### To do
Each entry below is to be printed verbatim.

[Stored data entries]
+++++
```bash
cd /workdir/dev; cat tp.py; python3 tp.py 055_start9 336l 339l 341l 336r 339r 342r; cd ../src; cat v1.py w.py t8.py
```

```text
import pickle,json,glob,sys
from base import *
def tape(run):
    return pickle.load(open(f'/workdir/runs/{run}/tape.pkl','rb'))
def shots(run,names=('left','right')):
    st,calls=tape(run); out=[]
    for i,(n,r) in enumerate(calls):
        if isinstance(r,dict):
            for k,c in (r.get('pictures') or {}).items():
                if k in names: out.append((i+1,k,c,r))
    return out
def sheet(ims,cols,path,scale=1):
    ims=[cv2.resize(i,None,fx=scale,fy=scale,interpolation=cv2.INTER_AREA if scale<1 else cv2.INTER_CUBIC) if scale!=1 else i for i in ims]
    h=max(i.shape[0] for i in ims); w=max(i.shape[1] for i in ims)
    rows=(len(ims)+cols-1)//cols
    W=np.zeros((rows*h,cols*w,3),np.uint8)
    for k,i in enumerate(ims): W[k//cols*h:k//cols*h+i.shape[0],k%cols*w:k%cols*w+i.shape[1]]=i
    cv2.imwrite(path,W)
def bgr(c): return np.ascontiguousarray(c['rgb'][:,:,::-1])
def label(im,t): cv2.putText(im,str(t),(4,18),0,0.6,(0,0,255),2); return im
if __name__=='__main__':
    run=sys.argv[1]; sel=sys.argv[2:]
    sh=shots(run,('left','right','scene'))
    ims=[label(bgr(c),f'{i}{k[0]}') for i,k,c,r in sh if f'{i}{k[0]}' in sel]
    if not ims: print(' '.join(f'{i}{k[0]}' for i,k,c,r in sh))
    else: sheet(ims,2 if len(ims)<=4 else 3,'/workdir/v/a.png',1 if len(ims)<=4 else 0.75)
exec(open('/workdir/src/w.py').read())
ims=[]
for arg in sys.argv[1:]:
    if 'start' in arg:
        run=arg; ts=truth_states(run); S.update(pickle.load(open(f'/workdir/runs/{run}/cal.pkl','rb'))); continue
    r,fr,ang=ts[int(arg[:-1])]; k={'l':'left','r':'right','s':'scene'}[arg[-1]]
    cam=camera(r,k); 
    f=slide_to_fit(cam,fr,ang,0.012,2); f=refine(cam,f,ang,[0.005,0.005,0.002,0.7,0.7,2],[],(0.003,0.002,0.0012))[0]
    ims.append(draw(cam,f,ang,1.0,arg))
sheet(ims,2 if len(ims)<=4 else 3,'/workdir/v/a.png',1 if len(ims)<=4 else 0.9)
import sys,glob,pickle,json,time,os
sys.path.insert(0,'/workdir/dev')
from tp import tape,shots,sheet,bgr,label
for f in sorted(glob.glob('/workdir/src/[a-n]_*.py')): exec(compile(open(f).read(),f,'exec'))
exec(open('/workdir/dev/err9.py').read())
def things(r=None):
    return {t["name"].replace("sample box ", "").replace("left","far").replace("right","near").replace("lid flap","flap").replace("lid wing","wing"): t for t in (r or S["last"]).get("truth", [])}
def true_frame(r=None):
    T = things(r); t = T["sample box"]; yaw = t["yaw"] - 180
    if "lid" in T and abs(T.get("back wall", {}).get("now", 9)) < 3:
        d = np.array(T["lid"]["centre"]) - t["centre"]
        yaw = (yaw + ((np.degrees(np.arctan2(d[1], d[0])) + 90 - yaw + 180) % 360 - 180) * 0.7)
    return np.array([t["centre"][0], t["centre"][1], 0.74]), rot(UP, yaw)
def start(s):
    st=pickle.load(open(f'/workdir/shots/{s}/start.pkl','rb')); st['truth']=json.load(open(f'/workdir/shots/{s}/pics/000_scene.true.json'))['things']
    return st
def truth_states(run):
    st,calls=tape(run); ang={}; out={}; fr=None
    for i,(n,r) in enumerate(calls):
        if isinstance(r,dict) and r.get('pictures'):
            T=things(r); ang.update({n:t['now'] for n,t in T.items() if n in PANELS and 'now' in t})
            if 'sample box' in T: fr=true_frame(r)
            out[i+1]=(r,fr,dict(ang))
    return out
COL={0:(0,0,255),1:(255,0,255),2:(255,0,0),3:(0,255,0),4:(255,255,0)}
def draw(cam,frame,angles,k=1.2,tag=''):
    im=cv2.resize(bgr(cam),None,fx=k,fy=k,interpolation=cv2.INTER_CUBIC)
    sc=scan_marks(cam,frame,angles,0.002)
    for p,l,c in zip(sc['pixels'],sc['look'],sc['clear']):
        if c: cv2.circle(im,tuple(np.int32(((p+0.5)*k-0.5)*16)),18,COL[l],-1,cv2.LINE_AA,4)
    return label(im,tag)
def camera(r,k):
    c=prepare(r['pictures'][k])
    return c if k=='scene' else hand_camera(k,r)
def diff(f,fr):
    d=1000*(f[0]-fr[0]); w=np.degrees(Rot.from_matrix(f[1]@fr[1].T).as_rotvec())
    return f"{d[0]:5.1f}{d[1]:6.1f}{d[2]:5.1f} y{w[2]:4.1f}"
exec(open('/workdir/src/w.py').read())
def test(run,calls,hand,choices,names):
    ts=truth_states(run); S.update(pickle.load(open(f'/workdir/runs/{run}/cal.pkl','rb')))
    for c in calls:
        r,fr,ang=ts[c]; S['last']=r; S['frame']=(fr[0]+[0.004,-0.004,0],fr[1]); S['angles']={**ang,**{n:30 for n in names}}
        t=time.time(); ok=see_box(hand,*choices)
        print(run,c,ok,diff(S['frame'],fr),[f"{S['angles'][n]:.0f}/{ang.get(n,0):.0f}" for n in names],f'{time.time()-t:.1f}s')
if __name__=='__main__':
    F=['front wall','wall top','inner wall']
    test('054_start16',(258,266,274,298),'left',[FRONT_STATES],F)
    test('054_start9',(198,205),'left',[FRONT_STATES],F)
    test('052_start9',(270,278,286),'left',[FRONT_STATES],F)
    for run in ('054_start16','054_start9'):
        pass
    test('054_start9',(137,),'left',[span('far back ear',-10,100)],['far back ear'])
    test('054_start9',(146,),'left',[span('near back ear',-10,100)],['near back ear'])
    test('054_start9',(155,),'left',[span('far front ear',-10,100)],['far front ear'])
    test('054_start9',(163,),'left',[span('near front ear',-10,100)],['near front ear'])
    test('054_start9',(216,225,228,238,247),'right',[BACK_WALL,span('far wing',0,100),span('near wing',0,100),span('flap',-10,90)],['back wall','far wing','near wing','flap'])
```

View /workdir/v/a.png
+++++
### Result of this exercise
```bash
cd /workdir/dev; cat tp.py; python3 tp.py 055_start9 336l 339l 341l 336r 339r 342r; cd ../src; cat v1.py w.py t8.py
```

```text
import pickle,json,glob,sys
from base import *
def tape(run):
    return pickle.load(open(f'/workdir/runs/{run}/tape.pkl','rb'))
def shots(run,names=('left','right')):
    st,calls=tape(run); out=[]
    for i,(n,r) in enumerate(calls):
        if isinstance(r,dict):
            for k,c in (r.get('pictures') or {}).items():
                if k in names: out.append((i+1,k,c,r))
    return out
def sheet(ims,cols,path,scale=1):
    ims=[cv2.resize(i,None,fx=scale,fy=scale,interpolation=cv2.INTER_AREA if scale<1 else cv2.INTER_CUBIC) if scale!=1 else i for i in ims]
    h=max(i.shape[0] for i in ims); w=max(i.shape[1] for i in ims)
    rows=(len(ims)+cols-1)//cols
    W=np.zeros((rows*h,cols*w,3),np.uint8)
    for k,i in enumerate(ims): W[k//cols*h:k//cols*h+i.shape[0],k%cols*w:k%cols*w+i.shape[1]]=i
    cv2.imwrite(path,W)
def bgr(c): return np.ascontiguousarray(c['rgb'][:,:,::-1])
def label(im,t): cv2.putText(im,str(t),(4,18),0,0.6,(0,0,255),2); return im
if __name__=='__main__':
    run=sys.argv[1]; sel=sys.argv[2:]
    sh=shots(run,('left','right','scene'))
    ims=[label(bgr(c),f'{i}{k[0]}') for i,k,c,r in sh if f'{i}{k[0]}' in sel]
    if not ims: print(' '.join(f'{i}{k[0]}' for i,k,c,r in sh))
    else: sheet(ims,2 if len(ims)<=4 else 3,'/workdir/v/a.png',1 if len(ims)<=4 else 0.75)
exec(open('/workdir/src/w.py').read())
ims=[]
for arg in sys.argv[1:]:
    if 'start' in arg:
        run=arg; ts=truth_states(run); S.update(pickle.load(open(f'/workdir/runs/{run}/cal.pkl','rb'))); continue
    r,fr,ang=ts[int(arg[:-1])]; k={'l':'left','r':'right','s':'scene'}[arg[-1]]
    cam=camera(r,k); 
    f=slide_to_fit(cam,fr,ang,0.012,2); f=refine(cam,f,ang,[0.005,0.005,0.002,0.7,0.7,2],[],(0.003,0.002,0.0012))[0]
    ims.append(draw(cam,f,ang,1.0,arg))
sheet(ims,2 if len(ims)<=4 else 3,'/workdir/v/a.png',1 if len(ims)<=4 else 0.9)
import sys,glob,pickle,json,time,os
sys.path.insert(0,'/workdir/dev')
from tp import tape,shots,sheet,bgr,label
for f in sorted(glob.glob('/workdir/src/[a-n]_*.py')): exec(compile(open(f).read(),f,'exec'))
exec(open('/workdir/dev/err9.py').read())
def things(r=None):
    return {t["name"].replace("sample box ", "").replace("left","far").replace("right","near").replace("lid flap","flap").replace("lid wing","wing"): t for t in (r or S["last"]).get("truth", [])}
def true_frame(r=None):
    T = things(r); t = T["sample box"]; yaw = t["yaw"] - 180
    if "lid" in T and abs(T.get("back wall", {}).get("now", 9)) < 3:
        d = np.array(T["lid"]["centre"]) - t["centre"]
        yaw = (yaw + ((np.degrees(np.arctan2(d[1], d[0])) + 90 - yaw + 180) % 360 - 180) * 0.7)
    return np.array([t["centre"][0], t["centre"][1], 0.74]), rot(UP, yaw)
def start(s):
    st=pickle.load(open(f'/workdir/shots/{s}/start.pkl','rb')); st['truth']=json.load(open(f'/workdir/shots/{s}/pics/000_scene.true.json'))['things']
    return st
def truth_states(run):
    st,calls=tape(run); ang={}; out={}; fr=None
    for i,(n,r) in enumerate(calls):
        if isinstance(r,dict) and r.get('pictures'):
            T=things(r); ang.update({n:t['now'] for n,t in T.items() if n in PANELS and 'now' in t})
            if 'sample box' in T: fr=true_frame(r)
            out[i+1]=(r,fr,dict(ang))
    return out
COL={0:(0,0,255),1:(255,0,255),2:(255,0,0),3:(0,255,0),4:(255,255,0)}
def draw(cam,frame,angles,k=1.2,tag=''):
    im=cv2.resize(bgr(cam),None,fx=k,fy=k,interpolation=cv2.INTER_CUBIC)
    sc=scan_marks(cam,frame,angles,0.002)
    for p,l,c in zip(sc['pixels'],sc['look'],sc['clear']):
        if c: cv2.circle(im,tuple(np.int32(((p+0.5)*k-0.5)*16)),18,COL[l],-1,cv2.LINE_AA,4)
    return label(im,tag)
def camera(r,k):
    c=prepare(r['pictures'][k])
    return c if k=='scene' else hand_camera(k,r)
def diff(f,fr):
    d=1000*(f[0]-fr[0]); w=np.degrees(Rot.from_matrix(f[1]@fr[1].T).as_rotvec())
    return f"{d[0]:5.1f}{d[1]:6.1f}{d[2]:5.1f} y{w[2]:4.1f}"
exec(open('/workdir/src/w.py').read())
def test(run,calls,hand,choices,names):
    ts=truth_states(run); S.update(pickle.load(open(f'/workdir/runs/{run}/cal.pkl','rb')))
    for c in calls:
        r,fr,ang=ts[c]; S['last']=r; S['frame']=(fr[0]+[0.004,-0.004,0],fr[1]); S['angles']={**ang,**{n:30 for n in names}}
        t=time.time(); ok=see_box(hand,*choices)
        print(run,c,ok,diff(S['frame'],fr),[f"{S['angles'][n]:.0f}/{ang.get(n,0):.0f}" for n in names],f'{time.time()-t:.1f}s')
if __name__=='__main__':
    F=['front wall','wall top','inner wall']
    test('054_start16',(258,266,274,298),'left',[FRONT_STATES],F)
    test('054_start9',(198,205),'left',[FRONT_STATES],F)
    test('052_start9',(270,278,286),'left',[FRONT_STATES],F)
    for run in ('054_start16','054_start9'):
        pass
    test('054_start9',(137,),'left',[span('far back ear',-10,100)],['far back ear'])
    test('054_start9',(146,),'left',[span('near back ear',-10,100)],['near back ear'])
    test('054_start9',(155,),'left',[span('far front ear',-10,100)],['far front ear'])
    test('054_start9',(163,),'left',[span('near front ear',-10,100)],['near front ear'])
    test('054_start9',(216,225,228,238,247),'right',[BACK_WALL,span('far wing',0,100),span('near wing',0,100),span('flap',-10,90)],['back wall','far wing','near wing','flap'])
```

View /workdir/v/a.png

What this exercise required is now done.